The UK government has recently cut subsidies to small-scale on-farm AD. However, it has also recently committed to tackling climate change by launching its Fifth Carbon Budget.

Morton said that this was “very contradictory” because “AD is crucial to decarbonising farming”.

She said the government pledging to sign up to its Fifth Carbon Budget whilst cutting subsidies for on-farm AD was a “complete contradiction on what they (government) say they are going to do and what they actually do”.

Elsewhere, Morton said that the UK AD industry still faced very big challenges around feedstock supply, financial incentives and sustainability criteria. The availability of food waste is a key determinant of potential growth in AD.

She said that improved source-segregated food waste collections would enable the UK AD market to grow due to improved access to food waste.

Her comments come as waste agency WRAP has recently unveiled England's first comprehensive action plan for tackling food waste across the country.

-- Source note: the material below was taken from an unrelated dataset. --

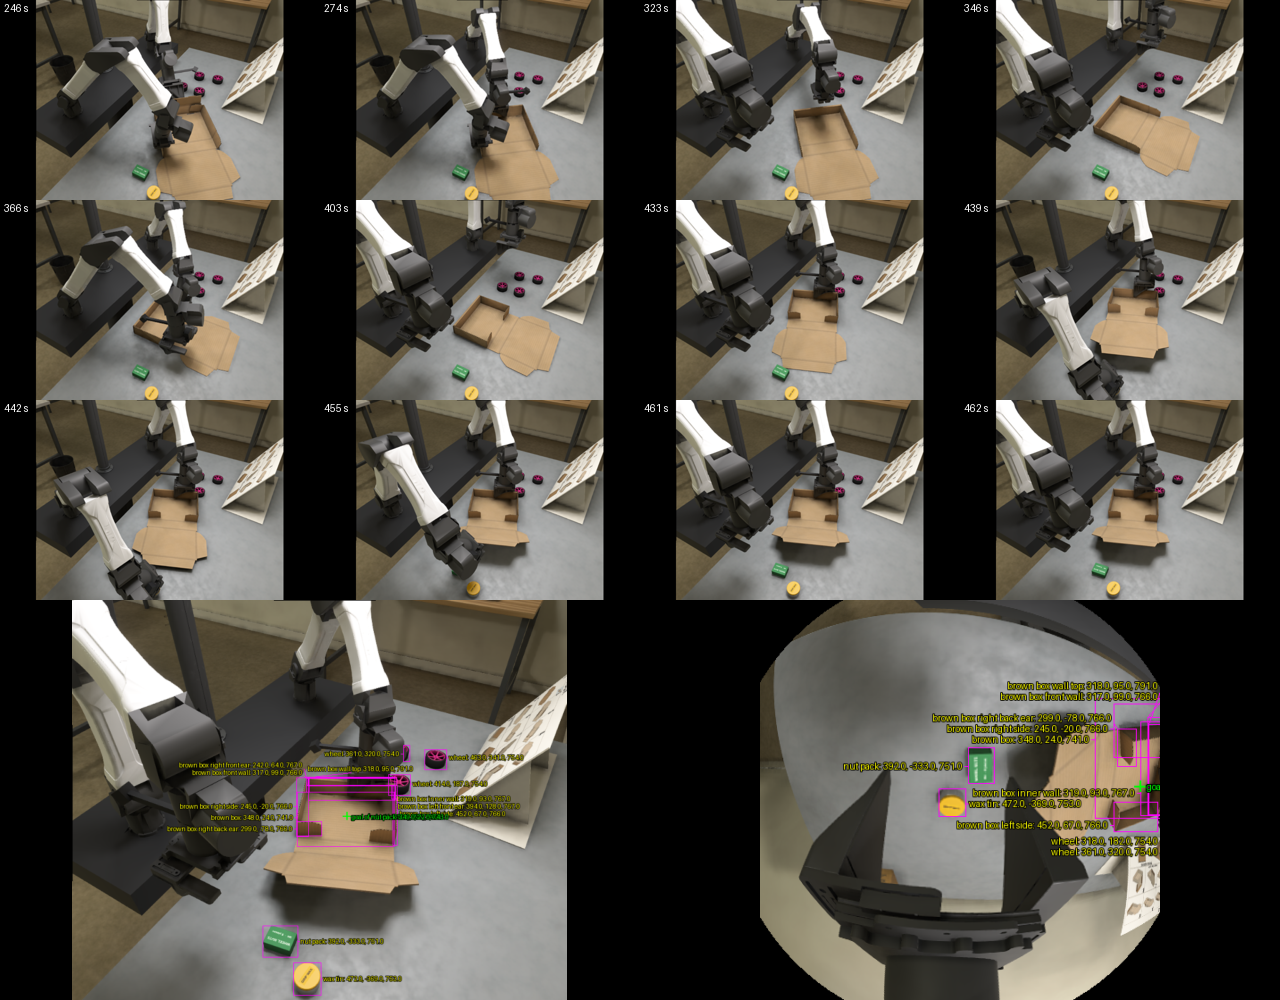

The strategy, launched at the conference, contains a five-point plan for improving the collection and use of food waste. Every year the UK produces 10 million tonnes of "post-farm gate" food waste, but currently just 1.8 million tonnes are recycled. Wrap aims to substantially increase the level of recycling through the new action plan, which it claims will boost green energy industries and deliver carbon savings.

Speaking to Bioenergy Insight at the conference, trade group Bio-Based and Biodegradable Industries Association’s (BBIA) managing director, David Newman, said the UK had to have firm AD policies whether it “was in or out of Europe”.

He added: “You need feedstocks if you are going to grow. All the waste associations in England should be pushing forward in a unified manner for an obligatory source-segregated food waste system, as they already have in Scotland, Wales and Northern Ireland. The fact that we are not pushing for this is incomprehensible.

“We have to get our act together and be unified so we can take a unified policy to Whitehall.”

Regretexit?

Elsewhere at the conference, the implications of the UK’s referendum vote on leaving the EU was discussed. ADBA strategic advisor Chris Huhne said the UK’s AD sector will lose support from the EU’s renewable energy target and the EU’s Waste Directive is “also in the air”.

He also said that “fiscal weakness” will limit the capacity to fund the UKs renewable heat incentive (RHI). However, he did say that the Fifth Carbon budget was “something that the government agreed on” and showed that it was committed in tackling climate change.